The installation of new steam reboilers and shutting down old, inefficient furnaces reduced the future expenses associated with equipment maintenance and with the necessary adjustment of furnaces and burners to tighter emission limits. Another, though even less tangible, benefit is the contribution of this investment to a decreased fire and explosion risk in an aromatics production plant.

3.3. Emissions Balances

For scenario A the calculated annual pollutant balance in the refinery is shown in Table 11. As can be seen, changes in all other pollutant emissions, except for CO2, are fairly low, which seems surprising considering that refinery fuel gas is much “cleaner” fuel than the heavy fuel oil combusted in the CHP unit boilers. This accentuates the need to evaluate emissions from fuel combustion not just using the “clean–dirty” fuel concept, but also by taking into account the operation of individual thermal aggregates where fuel is combusted.
The following facts elucidate the observed small changes in pollutant emissions:
  • Furnaces F1 to F3 are of advanced age, including the RFG burners installed within. Their renovation is necessary to meet stricter emission limits.
  • Compared to CHP unit steam boilers, no flue gas cleaning is installed in the common flue gas ducts from F1, F2, and F3. CHP unit boilers are equipped with dedusting, deSOx, and deNOx systems, which significantly reduce pollutant emissions from the CHP unit.
Carbon dioxide emissions, on the other hand, increase significantly, probably due to the high specific HFO consumption per t of exported steam, as no steam condensates are returned to the CHP unit in scenario A. Lower CO2 emissions can be expected in other scenarios.
Table 12 compares the pollutant emissions from individual scenarios and elucidates the influence of incorporating emissions from power generation in emissions estimation. Emissions from power generation were estimated using the specific emission factors listed in Table 8. As expected, the CO2 emissions increase is lower in all other scenarios compared to scenario A. Scenarios B and D do not consume that much HFO in the CHP unit compared to scenario A and produce a comparable electric energy amount in the CHP unit, e.g., the refinery itself produces fewer emissions. Substantially more electric energy is cogenerated in the CHP unit in scenario C, which reduces CO2 emissions from the CHP unit in the summer operation regime (see Equation (29)). A CO2 emissions decrease was achieved outside the refinery in the CHP winter operation regime. Similarly, the SO2 emissions increase in scenario C was cut in half compared to scenario A for the same reason. This effect is less pronounced in other pollutants, but it still exists.
Applying marginal emission factors instead of the average ones from the chosen energy mix significantly improved the pollutant emission amount estimate accuracy [62]. Slovenské elektrárne, a.s. operates several hydropower and nuclear power plants, which contribute to the low energy mix emission factors (Table 8). Such power plants, however, cannot be considered traditional marginal power sources, e.g., power sources with flexible operation. This function can be met, for instance, by a flexible NG-based combined cycle power plant. Assuming a net electric efficiency of 50%, its CO2 emission factor is over 400 kgCO2/MWh, i.e., it triples the value listed in Table 8. Coal- or oil-fired power is a marginal power source with an even higher CO2 emission factor: up to 900 kgCO2/MWh [63] and generally higher emission factors of other pollutants compared to those used in this study. Table 13 shows the impact of an emissions factor considered marginal for power production on the total CO2 balance in individual scenarios.
The results presented in Table 13 highlight the significance of correct power production emission factor selection: annual CO2 emissions decrease by up to 45% (scenario C) when using the coal power plant factor instead of that of Slovenské elektrárne, a.s. In other scenarios, the effect is less pronounced, but the difference can still exceed 15% (scenarios A and B). Scenario D is the least sensitive to the power production emission factor selection as it leads to the lowest power production increase in the CHP unit compared to the present state. Similar results can also be expected for other pollutants’ balances. This stresses the need for emissions from power production to be included in the total emissions balance, together with the proper use of the power production emissions factor.

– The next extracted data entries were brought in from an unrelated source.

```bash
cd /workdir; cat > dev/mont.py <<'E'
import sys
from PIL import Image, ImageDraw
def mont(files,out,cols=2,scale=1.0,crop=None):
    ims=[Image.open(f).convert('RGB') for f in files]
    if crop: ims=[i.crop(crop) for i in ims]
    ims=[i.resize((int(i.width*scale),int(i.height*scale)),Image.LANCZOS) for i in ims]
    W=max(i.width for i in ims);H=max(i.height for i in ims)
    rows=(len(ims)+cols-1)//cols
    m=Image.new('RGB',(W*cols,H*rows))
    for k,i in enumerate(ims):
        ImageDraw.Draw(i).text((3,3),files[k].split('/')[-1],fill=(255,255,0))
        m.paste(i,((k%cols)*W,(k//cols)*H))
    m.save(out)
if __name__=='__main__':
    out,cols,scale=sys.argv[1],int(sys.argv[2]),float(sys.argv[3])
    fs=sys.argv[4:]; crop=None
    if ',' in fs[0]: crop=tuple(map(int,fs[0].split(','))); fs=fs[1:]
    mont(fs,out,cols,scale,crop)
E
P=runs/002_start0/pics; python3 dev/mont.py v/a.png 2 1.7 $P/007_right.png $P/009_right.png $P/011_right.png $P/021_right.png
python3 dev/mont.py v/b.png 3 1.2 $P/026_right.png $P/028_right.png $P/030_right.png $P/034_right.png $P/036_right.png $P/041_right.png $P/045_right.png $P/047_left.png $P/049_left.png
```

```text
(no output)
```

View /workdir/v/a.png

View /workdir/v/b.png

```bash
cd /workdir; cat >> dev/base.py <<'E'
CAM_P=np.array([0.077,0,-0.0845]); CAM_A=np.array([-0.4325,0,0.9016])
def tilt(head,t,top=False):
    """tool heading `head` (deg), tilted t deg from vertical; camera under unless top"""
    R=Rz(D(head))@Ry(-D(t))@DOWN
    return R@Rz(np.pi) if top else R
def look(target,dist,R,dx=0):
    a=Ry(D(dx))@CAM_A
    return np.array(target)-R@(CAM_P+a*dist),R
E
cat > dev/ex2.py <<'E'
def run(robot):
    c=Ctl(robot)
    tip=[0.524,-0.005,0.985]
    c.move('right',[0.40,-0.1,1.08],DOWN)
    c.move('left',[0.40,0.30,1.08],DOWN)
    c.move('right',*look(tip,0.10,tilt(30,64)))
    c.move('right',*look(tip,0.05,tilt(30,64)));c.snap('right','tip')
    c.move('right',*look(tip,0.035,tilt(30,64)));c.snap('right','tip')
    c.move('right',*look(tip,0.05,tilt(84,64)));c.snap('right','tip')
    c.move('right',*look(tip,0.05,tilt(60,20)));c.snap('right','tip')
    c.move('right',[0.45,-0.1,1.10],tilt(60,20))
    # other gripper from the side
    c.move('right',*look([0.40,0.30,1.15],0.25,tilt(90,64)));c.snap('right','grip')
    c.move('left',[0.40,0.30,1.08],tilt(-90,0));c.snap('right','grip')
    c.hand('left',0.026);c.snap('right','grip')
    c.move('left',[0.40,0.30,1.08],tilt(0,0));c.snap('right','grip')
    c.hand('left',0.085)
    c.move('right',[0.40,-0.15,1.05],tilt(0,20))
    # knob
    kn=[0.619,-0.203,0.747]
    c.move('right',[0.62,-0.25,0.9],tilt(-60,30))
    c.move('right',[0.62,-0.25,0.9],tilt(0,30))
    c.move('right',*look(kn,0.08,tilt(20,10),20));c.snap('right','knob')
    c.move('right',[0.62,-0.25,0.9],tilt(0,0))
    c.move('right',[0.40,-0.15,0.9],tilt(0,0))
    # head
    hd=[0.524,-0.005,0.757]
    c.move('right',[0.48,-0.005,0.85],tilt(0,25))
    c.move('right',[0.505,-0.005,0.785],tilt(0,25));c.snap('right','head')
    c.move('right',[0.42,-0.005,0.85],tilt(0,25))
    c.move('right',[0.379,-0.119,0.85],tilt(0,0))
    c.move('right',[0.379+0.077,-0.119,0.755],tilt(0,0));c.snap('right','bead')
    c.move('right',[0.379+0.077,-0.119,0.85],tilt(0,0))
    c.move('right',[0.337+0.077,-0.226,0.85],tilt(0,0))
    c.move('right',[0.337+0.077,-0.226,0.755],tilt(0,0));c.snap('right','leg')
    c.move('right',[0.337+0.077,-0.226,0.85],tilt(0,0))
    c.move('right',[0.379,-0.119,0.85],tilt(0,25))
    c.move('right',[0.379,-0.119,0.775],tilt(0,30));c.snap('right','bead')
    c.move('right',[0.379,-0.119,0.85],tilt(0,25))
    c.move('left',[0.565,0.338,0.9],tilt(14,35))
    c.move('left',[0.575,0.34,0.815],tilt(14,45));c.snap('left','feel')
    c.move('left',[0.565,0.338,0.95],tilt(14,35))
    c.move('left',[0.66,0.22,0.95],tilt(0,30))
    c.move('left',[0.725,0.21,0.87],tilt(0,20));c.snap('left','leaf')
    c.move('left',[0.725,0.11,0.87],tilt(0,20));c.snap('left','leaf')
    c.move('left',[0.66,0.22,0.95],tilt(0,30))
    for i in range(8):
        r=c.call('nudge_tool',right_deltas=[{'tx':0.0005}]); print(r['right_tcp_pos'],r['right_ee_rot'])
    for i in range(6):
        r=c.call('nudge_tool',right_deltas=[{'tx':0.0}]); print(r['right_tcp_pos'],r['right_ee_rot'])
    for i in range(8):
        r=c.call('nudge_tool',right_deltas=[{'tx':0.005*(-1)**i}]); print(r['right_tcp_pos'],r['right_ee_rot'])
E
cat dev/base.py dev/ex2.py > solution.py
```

3.4. Economics and Sensitivity Analysis

An economic assessment of individual scenarios is provided in Figure 7 and Table 14. Annual benefit changes with heat in steam price to heat in RFG ratio (herein referred to as the Ratio), as well as with electric energy cost, are investigated in Figure 7. These two factors mostly influence the economic attractiveness of individual scenarios. The annual benefit of scenario A is negative in all cases with a Ratio value of 90% or over, whereas all other scenarios provide a positive annual benefit under these conditions. This effect can be attributed to the decreased HFO consumption compared to scenario A (scenarios B and D) or to the much higher power production in the CHP unit compared to scenario A (scenario C). Therefore, scenarios B and D are much less sensitive to electric energy price changes than scenario C. Of all the scenarios considered, D is the most robust one, leading to positive annual benefits in all cases.
The influence of other factors’ changes on the annual benefit is shown in Table 14. The cost of carbon dioxide emissions can be identified as the third most important factor. Its increase from €10 to €20/t reduces the annual benefit in all scenarios; A and C are the most sensitive to this change.
The annual benefit of scenario A reaches a negative value under these conditions and the simple payback periods of scenarios B and C increase to four years or more. Only scenario D is sufficiently attractive, even with a carbon dioxide emissions price of up to €30/t, leading to an annual benefit of around €1.2 million/year and to the simple payback period being slightly longer than four years. The sensitivity of all scenarios to carbon dioxide emissions’ price increase has to be accounted for, especially since refinery managers expect emissions prices to increase to €30/t or above in the near future.
As can further be seen, the RFG cost increase and chemically treated water cost decrease are beneficial in all scenarios, with scenario D being the most sensitive to RFG cost change and scenarios A and C to most sensitive CHTW cost change. RFG cost is an important factor influencing the economics of the scenarios; RFG cost changes of ±10% are quite common within the time span of a few months. CHTW cost changes are less frequent and less pronounced, and therefore this factor can be considered the least important.
Examination of other pollutant costs’ variation in terms of the annual benefit of the considered scenarios seems to be meaningless. Their total increase is below 100 t/year (scenario A), which means that even doubling their cost (from €66 to €132/t) decreases the annual benefit by less than €10,000/year.

4. Conclusions

The complex framework of process heat source switching in refinery conditions developed in this study allows for its objective assessment from energy, environmental, and economic points of view. The effect on other refinery parts as well as on emissions from the power production process outside the refinery was also taken into account.
The method of process heat source switching was tested on an aromatics production plant, employing higher boiling hydrocarbons fractionation in columns reboiled by refinery fuel gas-fired furnaces. Reboiling by condensing the high-pressure steam produced in the CHP unit in heavy fuel oil-fired steam boilers was proposed. The scenarios considered reflect the possibilities for improved heat conservation in the plant itself, condensates return to the CHP unit, as well as possible future high-pressure steam throttling mitigation.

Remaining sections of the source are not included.